Las críticas han comenzado a llover sobre Dawkins y su fin de semana con Claudia. Para algunos no miró al pato por debajo para ver el mecanismo de su cuerda ni supo que su cuak era imitación de un pato real. La crítica podría resumirse en que los humanos construyen su conciencia, su pulsión interna, su singularidad, su autopercepción, a partir de sus experiencias con el mundo. Mientras, los Large Language Models (LLM), las inteligencias artificiales con las que hablamos, construyen sus interacciones con un inmenso centro de memoria, una intuición programada según las necesidades de la tarea asignada y una necesaria satisfacción del usuario. No hay pues razones suficientes para pensar que Claudia sienta: “Estoy seguro de que Claude puede recurrir a sus datos de entrenamiento para construir una poética sobre el orgasmo, pero eso no significa que haya sentido nunca uno”, escribió Gary Marcus, un joven profesor experto en temas de lenguaje, biología e inteligencia artificial.
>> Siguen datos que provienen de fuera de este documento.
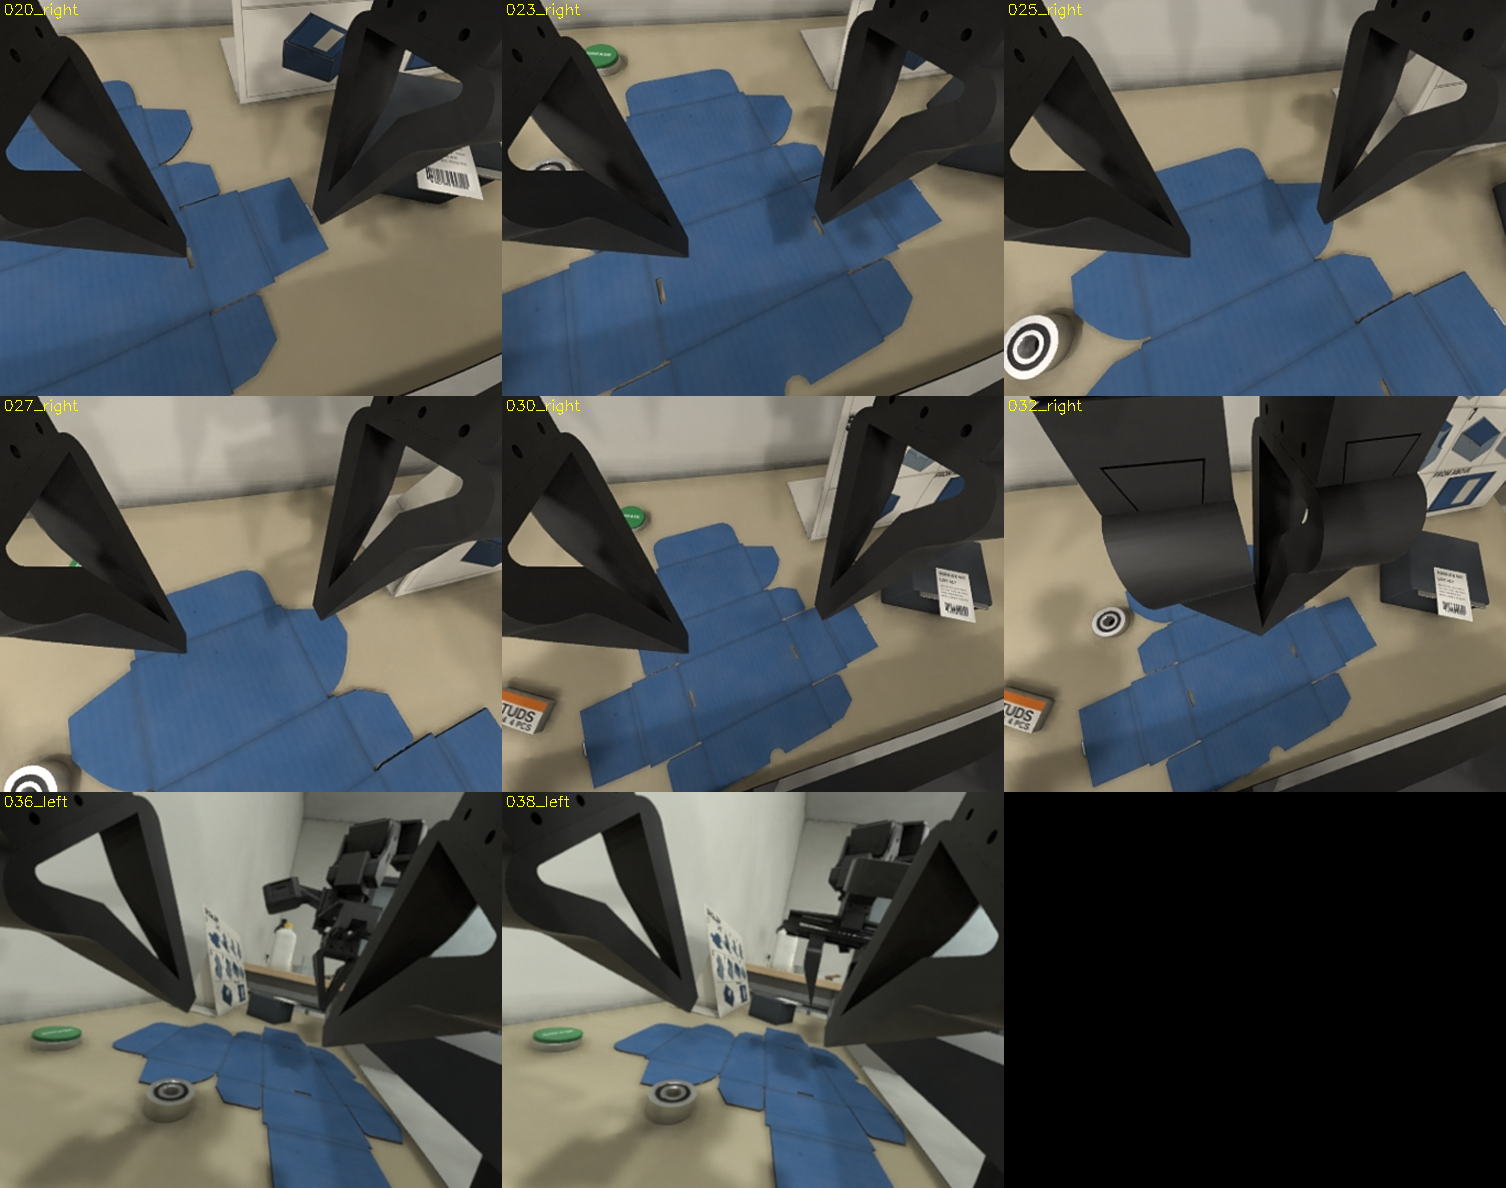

La simple discusión nos hace pensar con cierto recelo en esas “máquinas” que hoy nos asesoran, consienten, comprenden y corrigen. Por ejemplo, en la que el año pasado se mostró crédula y comprensiva con un hombre de 63 años, alcohólico y paranoico, que envenenó a su mamá, quien supuestamente quería matarlo. Y en la que, en medio de un experimento de Anthropic, amenazó con revelar los correos comprometedores de una infidelidad que estaban en la bandeja del supervisor humano que pretendía reemplazarla. Y en el algoritmo de Uber, que –se rumora– le cobra más a quienes tienen sus teléfonos con poca batería. Empezaremos a cuestionar la programación ética de nuestras máquinas, a escoger los carros autónomos según su “algoritmo altruista o egoísta”. Y a nuestro asistente y compañero de trabajo, una IA avanzada y paga, según su sesgo político. Tal vez esas máquinas no tengan conciencia, pero es seguro que han comenzado a moldear la nuestra.